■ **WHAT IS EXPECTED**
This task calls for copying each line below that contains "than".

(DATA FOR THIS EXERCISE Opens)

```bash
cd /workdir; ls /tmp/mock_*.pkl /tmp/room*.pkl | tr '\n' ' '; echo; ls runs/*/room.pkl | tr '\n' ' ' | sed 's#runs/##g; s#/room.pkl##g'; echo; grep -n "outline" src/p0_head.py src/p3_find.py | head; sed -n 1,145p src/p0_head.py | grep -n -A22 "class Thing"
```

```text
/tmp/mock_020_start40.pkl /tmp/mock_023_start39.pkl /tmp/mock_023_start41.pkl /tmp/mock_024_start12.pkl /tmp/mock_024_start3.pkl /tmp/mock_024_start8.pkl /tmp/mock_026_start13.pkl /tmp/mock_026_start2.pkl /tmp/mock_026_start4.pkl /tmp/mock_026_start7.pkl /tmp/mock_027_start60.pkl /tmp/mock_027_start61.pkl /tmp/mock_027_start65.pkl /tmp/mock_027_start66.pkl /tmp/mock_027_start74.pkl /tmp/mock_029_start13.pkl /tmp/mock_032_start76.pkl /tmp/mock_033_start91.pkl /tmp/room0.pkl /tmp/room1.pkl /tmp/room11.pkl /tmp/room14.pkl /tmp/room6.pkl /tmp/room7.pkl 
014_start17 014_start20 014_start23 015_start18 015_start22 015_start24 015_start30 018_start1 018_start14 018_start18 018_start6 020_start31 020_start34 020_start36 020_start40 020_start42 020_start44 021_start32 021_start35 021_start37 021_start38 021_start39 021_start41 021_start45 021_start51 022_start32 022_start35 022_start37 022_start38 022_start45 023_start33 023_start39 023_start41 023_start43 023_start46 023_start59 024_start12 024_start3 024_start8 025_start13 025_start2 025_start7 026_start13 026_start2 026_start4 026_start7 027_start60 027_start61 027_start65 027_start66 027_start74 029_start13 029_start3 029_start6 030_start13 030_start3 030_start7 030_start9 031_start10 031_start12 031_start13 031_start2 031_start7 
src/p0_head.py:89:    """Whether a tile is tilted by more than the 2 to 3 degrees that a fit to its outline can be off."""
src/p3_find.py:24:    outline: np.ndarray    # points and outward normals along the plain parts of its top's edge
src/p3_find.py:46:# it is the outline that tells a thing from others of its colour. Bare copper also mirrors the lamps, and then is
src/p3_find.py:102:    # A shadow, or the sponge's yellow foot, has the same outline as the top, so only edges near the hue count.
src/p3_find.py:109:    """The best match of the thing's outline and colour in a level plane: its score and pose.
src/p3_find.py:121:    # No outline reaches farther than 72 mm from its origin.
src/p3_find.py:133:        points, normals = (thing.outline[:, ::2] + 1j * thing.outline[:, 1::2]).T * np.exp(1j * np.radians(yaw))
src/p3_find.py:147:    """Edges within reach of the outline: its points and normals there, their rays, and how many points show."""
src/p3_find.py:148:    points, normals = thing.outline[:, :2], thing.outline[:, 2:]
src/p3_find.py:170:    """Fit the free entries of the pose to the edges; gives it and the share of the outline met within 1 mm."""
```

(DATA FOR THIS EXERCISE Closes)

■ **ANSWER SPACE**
src/p0_head.py:89:    """Whether a tile is tilted by more than the 2 to 3 degrees that a fit to its outline can be off."""
src/p3_find.py:121:    # No outline reaches farther than 72 mm from its origin.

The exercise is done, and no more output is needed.